What;s that thing soldiers get in war, PT something? Doctors are just starting to realise bc survivors can get it as well. Add to that for those of us with hormone positive cancers we go on to a hormone suppressant which also suppresses libido and we start feeling pretty darned useless.
More research into the mental state needs to be done and don't like my situation with the psychiatrist throw a mental pill at it that makes you even sicker in body while its trying to settle the mind. All I wanted was someone to listen to me and talk about things but nope here take this pill and see me in a few months. My mum says pray about it but that's still a one sided conversation. I really think my bc came due to me feeding it with the contraceptive pill and pure stress I had. I was once at my peak worth over 3 million dollars! Gosh I should write a book about the stuff that's happened.
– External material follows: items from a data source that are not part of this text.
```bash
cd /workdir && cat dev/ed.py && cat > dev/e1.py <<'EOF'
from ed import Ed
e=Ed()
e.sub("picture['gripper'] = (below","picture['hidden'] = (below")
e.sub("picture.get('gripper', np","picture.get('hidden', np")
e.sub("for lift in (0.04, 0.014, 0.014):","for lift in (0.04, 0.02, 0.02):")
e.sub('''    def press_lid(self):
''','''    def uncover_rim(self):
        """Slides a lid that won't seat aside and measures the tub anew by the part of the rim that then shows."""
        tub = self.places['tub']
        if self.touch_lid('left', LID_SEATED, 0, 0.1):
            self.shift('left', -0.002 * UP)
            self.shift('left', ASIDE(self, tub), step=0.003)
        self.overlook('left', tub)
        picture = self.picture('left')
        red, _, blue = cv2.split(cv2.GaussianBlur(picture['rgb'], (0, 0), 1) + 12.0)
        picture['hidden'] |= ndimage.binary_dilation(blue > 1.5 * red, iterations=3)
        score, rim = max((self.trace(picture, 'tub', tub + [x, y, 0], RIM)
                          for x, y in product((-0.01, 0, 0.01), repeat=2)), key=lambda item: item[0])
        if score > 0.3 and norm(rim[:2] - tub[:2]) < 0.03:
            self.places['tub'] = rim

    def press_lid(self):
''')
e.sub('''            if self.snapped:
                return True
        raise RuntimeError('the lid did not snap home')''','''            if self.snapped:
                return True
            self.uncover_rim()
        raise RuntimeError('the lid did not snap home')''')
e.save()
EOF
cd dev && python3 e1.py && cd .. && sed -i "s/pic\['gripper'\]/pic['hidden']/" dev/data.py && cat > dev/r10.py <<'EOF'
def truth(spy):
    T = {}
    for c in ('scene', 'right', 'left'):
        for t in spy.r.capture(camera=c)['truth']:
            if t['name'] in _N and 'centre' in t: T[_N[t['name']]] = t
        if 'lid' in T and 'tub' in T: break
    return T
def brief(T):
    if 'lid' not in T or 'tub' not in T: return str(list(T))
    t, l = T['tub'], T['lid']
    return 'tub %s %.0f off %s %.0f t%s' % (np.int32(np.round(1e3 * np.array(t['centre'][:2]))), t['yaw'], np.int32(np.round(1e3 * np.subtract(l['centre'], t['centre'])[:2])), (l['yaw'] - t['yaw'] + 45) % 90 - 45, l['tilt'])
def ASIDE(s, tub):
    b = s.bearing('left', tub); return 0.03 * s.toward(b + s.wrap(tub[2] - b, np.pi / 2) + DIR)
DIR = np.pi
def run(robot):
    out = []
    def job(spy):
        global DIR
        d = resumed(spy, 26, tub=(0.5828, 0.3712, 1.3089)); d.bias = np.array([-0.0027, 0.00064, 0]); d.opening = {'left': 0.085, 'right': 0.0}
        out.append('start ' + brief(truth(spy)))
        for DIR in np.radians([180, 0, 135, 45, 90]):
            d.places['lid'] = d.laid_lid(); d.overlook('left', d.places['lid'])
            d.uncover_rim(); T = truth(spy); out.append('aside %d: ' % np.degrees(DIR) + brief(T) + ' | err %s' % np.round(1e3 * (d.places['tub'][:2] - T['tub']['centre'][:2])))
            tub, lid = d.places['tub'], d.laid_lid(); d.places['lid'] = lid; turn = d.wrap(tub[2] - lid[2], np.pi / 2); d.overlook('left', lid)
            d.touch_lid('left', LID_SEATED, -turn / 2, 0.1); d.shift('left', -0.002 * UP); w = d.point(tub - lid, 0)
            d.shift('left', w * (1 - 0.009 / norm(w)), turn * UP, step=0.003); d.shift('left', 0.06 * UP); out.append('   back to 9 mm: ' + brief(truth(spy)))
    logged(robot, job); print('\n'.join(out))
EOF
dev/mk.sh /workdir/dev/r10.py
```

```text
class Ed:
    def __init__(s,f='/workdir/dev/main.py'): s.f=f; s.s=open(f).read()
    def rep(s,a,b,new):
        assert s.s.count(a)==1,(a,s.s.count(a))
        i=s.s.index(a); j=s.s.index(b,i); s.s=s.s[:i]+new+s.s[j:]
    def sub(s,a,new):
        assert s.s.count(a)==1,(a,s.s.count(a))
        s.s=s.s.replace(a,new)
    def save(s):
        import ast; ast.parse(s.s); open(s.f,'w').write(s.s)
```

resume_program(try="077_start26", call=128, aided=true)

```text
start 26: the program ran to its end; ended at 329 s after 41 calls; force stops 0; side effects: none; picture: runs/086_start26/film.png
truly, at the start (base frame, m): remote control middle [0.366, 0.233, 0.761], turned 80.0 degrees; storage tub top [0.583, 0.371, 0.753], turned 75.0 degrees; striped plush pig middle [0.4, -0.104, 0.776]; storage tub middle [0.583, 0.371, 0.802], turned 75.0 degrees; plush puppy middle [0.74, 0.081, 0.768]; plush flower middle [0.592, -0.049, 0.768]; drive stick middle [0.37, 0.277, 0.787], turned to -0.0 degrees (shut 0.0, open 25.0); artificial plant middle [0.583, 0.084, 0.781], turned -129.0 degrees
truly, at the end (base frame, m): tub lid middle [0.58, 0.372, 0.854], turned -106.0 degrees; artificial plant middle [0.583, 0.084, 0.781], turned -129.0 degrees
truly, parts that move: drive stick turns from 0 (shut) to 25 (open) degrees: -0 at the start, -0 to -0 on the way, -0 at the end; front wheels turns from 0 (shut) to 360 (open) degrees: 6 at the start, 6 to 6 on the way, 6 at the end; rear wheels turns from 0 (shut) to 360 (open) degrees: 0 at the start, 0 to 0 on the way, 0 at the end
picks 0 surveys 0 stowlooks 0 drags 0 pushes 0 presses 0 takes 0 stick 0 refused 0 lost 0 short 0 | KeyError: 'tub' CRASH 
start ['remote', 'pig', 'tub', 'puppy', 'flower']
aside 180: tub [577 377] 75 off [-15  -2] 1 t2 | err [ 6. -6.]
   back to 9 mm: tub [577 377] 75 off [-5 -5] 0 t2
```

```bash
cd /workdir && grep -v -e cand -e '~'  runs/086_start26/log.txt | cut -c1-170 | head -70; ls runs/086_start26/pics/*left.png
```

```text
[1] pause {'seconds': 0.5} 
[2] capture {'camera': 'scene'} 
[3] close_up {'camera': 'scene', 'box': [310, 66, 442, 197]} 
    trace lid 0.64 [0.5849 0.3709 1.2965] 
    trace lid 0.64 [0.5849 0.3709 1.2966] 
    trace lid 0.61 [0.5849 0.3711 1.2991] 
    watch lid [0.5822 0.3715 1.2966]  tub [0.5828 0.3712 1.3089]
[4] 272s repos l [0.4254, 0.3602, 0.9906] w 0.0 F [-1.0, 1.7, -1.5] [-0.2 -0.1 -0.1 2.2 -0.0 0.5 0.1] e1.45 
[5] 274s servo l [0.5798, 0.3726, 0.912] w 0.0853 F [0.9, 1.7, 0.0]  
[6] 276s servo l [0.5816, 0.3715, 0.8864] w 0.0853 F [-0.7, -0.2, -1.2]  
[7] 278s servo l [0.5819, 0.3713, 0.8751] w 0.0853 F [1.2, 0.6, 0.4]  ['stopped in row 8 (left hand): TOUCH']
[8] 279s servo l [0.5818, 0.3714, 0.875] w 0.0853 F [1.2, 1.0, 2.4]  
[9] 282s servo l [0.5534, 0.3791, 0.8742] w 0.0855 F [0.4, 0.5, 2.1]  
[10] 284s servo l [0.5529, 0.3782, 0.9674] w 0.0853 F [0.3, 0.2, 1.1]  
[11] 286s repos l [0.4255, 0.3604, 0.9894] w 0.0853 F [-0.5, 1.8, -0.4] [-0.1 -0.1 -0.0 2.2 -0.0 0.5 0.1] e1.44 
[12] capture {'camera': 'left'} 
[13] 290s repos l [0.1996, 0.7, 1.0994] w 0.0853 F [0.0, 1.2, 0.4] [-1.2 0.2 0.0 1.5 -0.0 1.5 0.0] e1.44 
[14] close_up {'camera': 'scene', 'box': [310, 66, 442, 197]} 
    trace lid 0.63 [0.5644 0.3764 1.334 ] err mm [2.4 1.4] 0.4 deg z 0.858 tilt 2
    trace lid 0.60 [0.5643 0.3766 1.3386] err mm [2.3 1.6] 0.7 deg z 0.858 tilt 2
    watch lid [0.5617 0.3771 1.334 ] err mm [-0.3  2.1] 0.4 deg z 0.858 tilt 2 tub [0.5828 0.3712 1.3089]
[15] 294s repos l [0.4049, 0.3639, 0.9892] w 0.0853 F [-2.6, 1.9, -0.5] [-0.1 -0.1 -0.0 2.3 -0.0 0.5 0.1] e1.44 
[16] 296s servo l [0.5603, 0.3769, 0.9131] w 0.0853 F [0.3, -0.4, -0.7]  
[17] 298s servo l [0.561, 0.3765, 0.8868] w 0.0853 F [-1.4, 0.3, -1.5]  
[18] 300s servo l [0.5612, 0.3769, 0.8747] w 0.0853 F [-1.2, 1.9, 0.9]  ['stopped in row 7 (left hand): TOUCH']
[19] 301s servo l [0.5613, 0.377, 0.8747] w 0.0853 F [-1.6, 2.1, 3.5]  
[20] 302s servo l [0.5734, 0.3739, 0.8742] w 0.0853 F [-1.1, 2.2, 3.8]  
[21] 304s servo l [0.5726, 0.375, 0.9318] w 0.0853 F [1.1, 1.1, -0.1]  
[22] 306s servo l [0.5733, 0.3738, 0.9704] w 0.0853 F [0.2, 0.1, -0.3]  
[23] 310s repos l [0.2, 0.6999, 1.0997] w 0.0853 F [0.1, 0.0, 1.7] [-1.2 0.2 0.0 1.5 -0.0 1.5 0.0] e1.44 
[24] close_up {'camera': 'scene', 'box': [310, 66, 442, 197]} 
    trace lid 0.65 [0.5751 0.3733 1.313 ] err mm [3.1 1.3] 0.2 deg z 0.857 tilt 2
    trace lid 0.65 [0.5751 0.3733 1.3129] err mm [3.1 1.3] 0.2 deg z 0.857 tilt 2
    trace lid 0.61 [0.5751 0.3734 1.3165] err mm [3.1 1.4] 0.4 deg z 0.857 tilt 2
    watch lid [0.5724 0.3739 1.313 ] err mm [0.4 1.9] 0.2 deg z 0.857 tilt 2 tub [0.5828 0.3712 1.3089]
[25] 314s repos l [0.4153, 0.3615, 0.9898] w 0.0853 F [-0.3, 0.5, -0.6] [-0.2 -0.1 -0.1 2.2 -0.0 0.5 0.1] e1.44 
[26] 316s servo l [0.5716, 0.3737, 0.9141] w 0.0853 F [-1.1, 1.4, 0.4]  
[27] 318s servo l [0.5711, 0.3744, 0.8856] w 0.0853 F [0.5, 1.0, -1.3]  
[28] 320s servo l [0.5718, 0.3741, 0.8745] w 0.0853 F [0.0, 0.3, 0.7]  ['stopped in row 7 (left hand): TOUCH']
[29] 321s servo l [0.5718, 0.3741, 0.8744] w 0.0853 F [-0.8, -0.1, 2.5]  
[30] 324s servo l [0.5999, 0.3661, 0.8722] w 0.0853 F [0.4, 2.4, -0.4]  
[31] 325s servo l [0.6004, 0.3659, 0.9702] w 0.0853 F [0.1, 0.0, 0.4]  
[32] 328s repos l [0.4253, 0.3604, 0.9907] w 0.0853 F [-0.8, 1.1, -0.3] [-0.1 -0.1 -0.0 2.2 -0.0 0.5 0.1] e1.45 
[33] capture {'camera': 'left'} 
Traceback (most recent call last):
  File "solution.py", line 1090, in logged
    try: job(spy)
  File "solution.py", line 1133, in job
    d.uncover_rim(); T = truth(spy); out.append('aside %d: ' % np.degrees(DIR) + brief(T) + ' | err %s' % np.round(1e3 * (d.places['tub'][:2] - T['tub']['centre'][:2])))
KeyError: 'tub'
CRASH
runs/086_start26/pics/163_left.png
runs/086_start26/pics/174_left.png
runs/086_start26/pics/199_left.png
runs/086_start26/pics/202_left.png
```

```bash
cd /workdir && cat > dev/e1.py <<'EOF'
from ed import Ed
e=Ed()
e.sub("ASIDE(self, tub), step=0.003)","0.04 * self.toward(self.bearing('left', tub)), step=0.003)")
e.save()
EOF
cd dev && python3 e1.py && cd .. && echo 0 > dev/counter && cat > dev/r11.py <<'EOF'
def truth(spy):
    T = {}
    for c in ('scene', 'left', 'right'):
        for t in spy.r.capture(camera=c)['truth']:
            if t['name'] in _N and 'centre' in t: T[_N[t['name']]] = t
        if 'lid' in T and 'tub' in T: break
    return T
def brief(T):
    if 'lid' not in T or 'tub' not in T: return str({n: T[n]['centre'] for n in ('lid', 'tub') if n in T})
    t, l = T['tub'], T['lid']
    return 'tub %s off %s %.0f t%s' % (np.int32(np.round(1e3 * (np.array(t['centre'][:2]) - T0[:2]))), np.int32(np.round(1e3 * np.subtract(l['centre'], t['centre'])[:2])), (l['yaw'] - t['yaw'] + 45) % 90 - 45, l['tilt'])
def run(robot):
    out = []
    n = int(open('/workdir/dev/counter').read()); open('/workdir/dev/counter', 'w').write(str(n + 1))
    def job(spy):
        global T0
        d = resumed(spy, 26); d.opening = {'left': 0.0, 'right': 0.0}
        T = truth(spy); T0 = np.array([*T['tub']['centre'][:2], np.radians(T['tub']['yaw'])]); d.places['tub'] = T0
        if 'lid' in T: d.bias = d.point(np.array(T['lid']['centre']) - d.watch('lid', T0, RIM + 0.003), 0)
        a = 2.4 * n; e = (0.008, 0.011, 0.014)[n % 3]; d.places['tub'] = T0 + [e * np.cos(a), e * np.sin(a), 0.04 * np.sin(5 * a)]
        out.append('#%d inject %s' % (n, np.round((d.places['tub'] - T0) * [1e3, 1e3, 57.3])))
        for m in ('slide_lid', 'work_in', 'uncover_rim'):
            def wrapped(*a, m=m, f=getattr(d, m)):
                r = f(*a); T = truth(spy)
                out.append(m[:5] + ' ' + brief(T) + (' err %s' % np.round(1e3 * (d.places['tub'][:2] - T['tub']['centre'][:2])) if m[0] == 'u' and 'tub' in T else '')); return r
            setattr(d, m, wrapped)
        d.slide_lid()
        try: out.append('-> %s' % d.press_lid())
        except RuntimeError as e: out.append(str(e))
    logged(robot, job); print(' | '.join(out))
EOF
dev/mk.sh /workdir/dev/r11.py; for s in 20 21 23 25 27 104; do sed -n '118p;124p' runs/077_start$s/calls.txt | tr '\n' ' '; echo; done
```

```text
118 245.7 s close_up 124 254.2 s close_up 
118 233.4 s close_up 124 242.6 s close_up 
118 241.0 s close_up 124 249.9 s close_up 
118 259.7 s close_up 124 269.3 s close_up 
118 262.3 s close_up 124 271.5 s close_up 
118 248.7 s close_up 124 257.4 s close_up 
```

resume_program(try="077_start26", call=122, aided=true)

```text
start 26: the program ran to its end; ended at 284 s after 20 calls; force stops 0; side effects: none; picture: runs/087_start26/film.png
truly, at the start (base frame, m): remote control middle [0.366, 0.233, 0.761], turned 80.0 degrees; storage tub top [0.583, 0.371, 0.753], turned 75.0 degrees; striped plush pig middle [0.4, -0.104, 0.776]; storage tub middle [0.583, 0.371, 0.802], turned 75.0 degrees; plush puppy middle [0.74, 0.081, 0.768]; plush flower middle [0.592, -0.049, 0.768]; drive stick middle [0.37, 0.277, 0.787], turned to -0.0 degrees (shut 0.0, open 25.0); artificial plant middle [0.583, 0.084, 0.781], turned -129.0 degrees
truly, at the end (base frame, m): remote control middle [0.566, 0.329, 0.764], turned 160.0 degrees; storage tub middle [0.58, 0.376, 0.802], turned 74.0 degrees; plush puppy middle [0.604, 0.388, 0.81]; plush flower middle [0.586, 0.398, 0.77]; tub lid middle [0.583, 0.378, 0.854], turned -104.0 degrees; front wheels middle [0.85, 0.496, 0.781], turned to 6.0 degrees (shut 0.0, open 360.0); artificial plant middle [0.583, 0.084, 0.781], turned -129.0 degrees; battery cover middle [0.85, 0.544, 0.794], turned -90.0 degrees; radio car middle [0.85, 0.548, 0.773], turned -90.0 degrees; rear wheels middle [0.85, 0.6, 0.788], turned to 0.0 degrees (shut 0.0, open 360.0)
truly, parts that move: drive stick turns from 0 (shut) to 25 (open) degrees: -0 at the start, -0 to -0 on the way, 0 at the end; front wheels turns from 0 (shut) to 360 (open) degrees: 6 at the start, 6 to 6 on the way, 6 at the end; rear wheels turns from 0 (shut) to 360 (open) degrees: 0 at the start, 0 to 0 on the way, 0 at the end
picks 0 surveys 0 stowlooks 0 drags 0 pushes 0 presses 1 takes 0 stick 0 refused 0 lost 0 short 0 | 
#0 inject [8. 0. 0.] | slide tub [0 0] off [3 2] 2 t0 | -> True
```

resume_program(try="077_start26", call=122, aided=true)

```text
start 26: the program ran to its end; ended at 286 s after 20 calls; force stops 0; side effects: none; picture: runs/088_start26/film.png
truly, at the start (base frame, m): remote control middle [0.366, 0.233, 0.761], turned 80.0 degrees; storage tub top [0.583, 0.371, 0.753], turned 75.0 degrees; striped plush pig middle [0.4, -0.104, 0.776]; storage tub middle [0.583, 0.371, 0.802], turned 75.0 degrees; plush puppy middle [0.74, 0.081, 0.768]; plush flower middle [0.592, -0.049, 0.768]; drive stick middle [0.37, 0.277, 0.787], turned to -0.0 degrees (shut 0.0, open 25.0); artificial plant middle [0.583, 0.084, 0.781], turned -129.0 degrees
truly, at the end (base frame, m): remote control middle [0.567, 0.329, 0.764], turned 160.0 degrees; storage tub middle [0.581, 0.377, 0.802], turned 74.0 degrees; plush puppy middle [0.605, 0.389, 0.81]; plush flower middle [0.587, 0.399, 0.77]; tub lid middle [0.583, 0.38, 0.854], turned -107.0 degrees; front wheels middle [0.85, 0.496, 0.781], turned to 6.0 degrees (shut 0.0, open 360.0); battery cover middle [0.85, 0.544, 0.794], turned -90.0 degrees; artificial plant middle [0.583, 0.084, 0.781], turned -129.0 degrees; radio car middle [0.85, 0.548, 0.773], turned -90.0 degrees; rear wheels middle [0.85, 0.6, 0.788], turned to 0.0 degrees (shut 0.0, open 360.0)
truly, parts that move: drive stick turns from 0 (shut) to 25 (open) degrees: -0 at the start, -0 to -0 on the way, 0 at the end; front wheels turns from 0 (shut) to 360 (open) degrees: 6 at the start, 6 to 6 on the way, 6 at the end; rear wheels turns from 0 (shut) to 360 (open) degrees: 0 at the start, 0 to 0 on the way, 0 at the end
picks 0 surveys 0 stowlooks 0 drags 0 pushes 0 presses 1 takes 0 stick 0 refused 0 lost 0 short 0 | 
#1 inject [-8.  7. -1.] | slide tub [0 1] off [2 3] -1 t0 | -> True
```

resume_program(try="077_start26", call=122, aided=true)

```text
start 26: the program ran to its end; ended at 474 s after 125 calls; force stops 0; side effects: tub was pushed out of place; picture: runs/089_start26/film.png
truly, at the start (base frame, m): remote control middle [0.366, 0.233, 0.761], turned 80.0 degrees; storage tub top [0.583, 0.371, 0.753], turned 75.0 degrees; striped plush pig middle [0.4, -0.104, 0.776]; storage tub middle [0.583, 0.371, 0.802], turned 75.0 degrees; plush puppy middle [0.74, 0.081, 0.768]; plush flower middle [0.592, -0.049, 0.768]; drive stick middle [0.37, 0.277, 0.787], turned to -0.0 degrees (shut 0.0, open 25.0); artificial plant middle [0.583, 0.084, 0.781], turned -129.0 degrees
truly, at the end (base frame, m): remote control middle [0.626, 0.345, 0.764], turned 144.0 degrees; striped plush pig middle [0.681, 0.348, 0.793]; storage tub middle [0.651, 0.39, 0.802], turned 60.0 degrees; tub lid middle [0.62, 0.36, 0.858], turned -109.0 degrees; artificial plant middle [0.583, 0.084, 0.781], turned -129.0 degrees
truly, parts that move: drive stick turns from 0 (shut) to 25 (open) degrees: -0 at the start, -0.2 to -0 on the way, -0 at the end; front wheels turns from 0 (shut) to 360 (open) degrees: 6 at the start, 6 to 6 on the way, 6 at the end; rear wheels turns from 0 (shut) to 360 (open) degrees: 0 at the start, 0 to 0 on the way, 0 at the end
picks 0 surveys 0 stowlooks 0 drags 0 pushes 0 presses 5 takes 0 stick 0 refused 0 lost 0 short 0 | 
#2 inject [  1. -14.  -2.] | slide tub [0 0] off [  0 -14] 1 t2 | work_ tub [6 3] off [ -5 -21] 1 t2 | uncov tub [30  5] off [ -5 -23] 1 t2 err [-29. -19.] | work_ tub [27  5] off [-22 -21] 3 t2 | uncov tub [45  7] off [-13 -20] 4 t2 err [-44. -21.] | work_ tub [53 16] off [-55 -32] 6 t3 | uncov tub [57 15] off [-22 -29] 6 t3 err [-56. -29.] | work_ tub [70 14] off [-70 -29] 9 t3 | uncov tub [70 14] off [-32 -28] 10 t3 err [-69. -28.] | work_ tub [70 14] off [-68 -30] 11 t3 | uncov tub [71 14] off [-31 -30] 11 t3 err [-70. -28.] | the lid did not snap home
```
Thank goodness for this forum!5 -
Whilst I was upset in the weeks leading up to my surgery and some tears of misery during chemo. It was only after and back to work that I had those tears that just came from nowhere. And for me it was others stories too. It was facing the fear of what could have been, or even what might return. Acknowledging that is fine. It allows us to heal and move forward. I still have the odd day like that, especially when tired, but mostly I don't now.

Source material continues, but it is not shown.